Вся проблема таких попыток "быть паинькой" в том, что они не разрешают коренного теневого вопроса, и он опять встанет – как цунами, как гигантская приливная волна, и ринется дальше, сметая все на своем пути. Стараясь "быть паинькой", женщина закрывает глаза на все грубое, испорченное или губительное в своем окружении и пытается просто "ужиться с ним". Попытки примириться с таким ненормальным положением еще больше повреждают ее инстинкты, помогающие реагировать на неправильное, несправедливое, замечать его, изменять его, влиять на него.

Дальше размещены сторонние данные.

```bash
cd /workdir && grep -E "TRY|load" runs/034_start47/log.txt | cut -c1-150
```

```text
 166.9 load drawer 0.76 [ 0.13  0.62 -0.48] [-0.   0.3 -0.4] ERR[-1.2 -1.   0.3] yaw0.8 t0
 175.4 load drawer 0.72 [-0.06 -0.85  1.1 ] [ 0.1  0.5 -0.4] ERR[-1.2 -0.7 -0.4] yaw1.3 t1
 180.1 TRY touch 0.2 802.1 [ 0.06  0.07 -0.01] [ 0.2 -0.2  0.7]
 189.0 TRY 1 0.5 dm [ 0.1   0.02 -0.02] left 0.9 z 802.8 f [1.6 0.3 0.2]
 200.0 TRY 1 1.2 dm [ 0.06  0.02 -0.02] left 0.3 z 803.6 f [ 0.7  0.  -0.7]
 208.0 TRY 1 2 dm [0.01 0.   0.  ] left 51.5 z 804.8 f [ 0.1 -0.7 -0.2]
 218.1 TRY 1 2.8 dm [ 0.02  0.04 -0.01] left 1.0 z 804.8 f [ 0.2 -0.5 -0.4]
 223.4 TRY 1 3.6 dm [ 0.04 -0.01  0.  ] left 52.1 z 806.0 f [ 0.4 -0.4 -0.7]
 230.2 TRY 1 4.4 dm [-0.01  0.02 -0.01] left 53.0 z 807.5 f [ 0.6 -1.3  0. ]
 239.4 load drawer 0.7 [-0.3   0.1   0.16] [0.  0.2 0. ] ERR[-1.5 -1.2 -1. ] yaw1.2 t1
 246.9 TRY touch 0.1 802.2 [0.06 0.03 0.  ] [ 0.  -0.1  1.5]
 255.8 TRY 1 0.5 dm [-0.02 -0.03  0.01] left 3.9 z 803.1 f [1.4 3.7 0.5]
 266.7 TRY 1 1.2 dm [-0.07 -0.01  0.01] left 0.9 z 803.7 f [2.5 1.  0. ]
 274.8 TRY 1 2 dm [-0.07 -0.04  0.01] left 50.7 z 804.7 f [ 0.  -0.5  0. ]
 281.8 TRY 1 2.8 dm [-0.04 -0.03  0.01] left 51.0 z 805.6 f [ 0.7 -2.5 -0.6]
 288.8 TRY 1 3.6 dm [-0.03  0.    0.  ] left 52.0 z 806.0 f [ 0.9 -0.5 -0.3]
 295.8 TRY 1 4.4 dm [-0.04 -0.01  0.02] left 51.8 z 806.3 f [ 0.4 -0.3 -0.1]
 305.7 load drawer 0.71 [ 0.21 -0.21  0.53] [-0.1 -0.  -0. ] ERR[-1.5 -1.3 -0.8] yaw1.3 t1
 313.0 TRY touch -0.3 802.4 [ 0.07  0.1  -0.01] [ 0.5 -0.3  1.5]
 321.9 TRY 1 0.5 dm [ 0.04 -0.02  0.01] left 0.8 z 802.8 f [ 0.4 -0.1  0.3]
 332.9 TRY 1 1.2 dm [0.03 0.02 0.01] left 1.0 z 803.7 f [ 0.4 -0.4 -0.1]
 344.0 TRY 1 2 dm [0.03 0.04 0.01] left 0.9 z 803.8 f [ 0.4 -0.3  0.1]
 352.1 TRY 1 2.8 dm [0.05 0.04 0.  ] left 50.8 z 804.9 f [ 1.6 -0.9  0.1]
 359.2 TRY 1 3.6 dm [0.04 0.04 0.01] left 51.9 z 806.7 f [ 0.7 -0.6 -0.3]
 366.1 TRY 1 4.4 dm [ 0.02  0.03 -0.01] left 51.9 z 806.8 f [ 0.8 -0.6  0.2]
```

Вот что написала Энн Секстой о сказке "Красные башмачки" в стихотворении, которое она тоже назвала "Красные башмачки":
Я стою на площади
мертвого города,
завязывая красные башмачки:
они не мои,
а моей матери.
А прежде – ее матери.
Их передают по наследству,
но прячут, как постыдные письма.
Дом и улица, откуда они родом,
скрыты, и все женщины
тоже скрыты…
Женщина душевно обкрадывает себя, пытаясь быть хорошей, послушной, сговорчивой, чтобы скрыть сложную душевную или жизненную ситуацию при угрозе внутренней или внешней опасности. Она лишает себя знания, лишает способности действовать. Как и девочка из сказки, которая не ропщет, старается скрыть свой душевный голод, сделать вид, что ее ничто не гложет, современная женщина страдает тем же недугом: она пытается видеть в ненормальном нормальное. Этот недуг поражает все общества. Попытки считать ненормальное нормальным заставляют дух, который в обычном состоянии ринулся бы исправлять положение, погрузиться в скуку, самодовольство и в конце концов, как старая дама, еще и в слепоту.
Есть одно важное исследование, помогающее понять, насколько женщины утратили инстинкт самосохранения. В начале шестидесятых ученые [16] проводили опыты на животных, желая выяснить у человека наличие "инстинкта побега". В одном из экспериментов они подвели электрический ток к половине дна большой клетки, так что собака получала удар, как только ставила лапу на правую половину. Собака быстро научилась держаться на левой стороне клетки.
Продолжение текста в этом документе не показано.